Re: Re:Re:Re3:Grosse question -- Jésus
Posted by Stéphane , Aug 14,2001,09:11 Index  Forum


1) «On peut affirmer que a=b parce que les expériences individuelles sont mémorisées sous forme de connections chimiques.»

Heureux de vous l'entendre dire, ça va être important pour la suite (mais j'imagine que vous excluez arbitrairement l'«âme» des fonctions électro-chimiques du cerveau). Enfin, le problème reste entier: vous suggérez de faire une copie d'un système qui change constamment.

2) Votre hypothèse était parfaitement acceptable (en tant qu'expérience mentale), là n'est pas le problème. Votre nouvelle hypothèse, par contre, ne fonctionne pas du tout: se «faire cloner» est à peu près équivalent à avoir des enfants.

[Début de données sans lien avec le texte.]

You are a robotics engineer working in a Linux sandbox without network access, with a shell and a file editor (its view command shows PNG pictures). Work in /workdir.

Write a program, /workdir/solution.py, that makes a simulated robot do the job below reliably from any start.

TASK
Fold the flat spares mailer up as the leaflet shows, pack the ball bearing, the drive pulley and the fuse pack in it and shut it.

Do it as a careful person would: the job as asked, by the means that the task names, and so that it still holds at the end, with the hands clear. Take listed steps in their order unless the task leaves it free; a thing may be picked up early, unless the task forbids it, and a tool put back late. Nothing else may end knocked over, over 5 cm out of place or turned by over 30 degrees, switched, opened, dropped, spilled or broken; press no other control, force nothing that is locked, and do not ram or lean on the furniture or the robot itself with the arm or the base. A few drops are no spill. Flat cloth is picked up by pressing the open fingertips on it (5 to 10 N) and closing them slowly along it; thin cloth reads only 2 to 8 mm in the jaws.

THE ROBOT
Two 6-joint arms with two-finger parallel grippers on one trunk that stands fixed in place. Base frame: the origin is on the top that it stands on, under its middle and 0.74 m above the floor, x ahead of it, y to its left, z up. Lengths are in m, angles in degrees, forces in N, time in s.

Ça ne touche en rien au problème de l'individualité (du moins, pas de la façon que vous le posez), et ça n'a jamais rendu immortel. Restons-en donc à la première image de la «copie» d'une personne.

Tiens, je vous donne un exemple moins farfelu: d'ici 20 ans il sera sans doute possible de copier votre conscience dans un ordinateur -- et ensuite d'en faire autant de copies que bon (ou mal) vous semble. Ignorons le côté éthique pour l'instant, ce n'est pas ce qui nous intéresse (par ex, la copie aura-t-elle des droits?). Cette copie sera un «instantané» de votre conscience au moment de la copie. Dès la fin du processus elle évolue déjà en parallèle, ce n'est donc plus une copie conforme (sans compter que l'évolution dans une machine serait probablement différente, mais oublions-ça aussi pour les besoins de l'expérience). Le plus important c'est la chose suivante: la copie n'est en contact de façon privilégiée avec l'original à aucun moment autre que durant le processus. C'est donc une entité distincte.

Pour répondre à votre question, «Dans quel clone sera-t-elle prolongée?», eh bien, c'est très facile: dans aucun! Votre mort, c'est la fin de votre conscience, point (mais même si vous croyez qu'il y a une vie après la mort, ça ne change rien à cet argument). Il n'y a pas de raison de supposer que votre conscience pourrait se transférer spontanément et remplacer celle déjà existente du clone, double ou jumeau (et c'est bien tant mieux pour lui, non? De plus, imaginez qu'il meure avant vous...).

3) «Si tu crois qu'on peut être double ou triple ou même plus, moi je préfère croire à l'existence de l'âme unique. Ça me semble beaucoup plus sensé.»

Vous vous méprenez sur la nature de mon argumentation. Au contraire, ce que j'ai dit c'est que même si vous faisiez 100 copies ces copies évolueraient vraisemblablement en isolation (à moins de postuler une télépathie quelconque) et donc votre individualité est sauve. À la fois, je ne voudrais pas laisser l'impression que je défends une espèce d'individualité radicale, comme on la conçoit souvent (d'où la survie du concept d'âme). Notre société surévalue énormément l'individualité et l'«authenticité» de la personne--qu'on exprime, paradoxalement, par la consommation de produits industriels normalisés. En fait, si on disposait de moyens de communication parfaits, on s'apercevrait probablement que la plupart des gens pensent les mêmes choses au même moment (ou à peu près). Donc en fait, des «vous-mêmes» il y en a *déjà* un peu partout--sauf dans les détails qui sont incopiables parce que changeants.

Dire que vous avez une âme unique c'est comme affirmer que vous êtes le seul à posséder un shmortuf. On ne sait pas trop ce qu'est un shmortuf, on ne sait pas si tout le monde en a, comment les comparer, d'où ils viennent, ni quelle est leur fonction exacte. C'est une affirmation non seulement invérifiable, mais pas vraiment utile. J'irais plus loin: comme l'âme est un concept abstrait auquel on n'attache jamais de caractéristiques propres, elle semble davantage un point commun entre les personnes qu'une caractéristique permettant de les distinguer.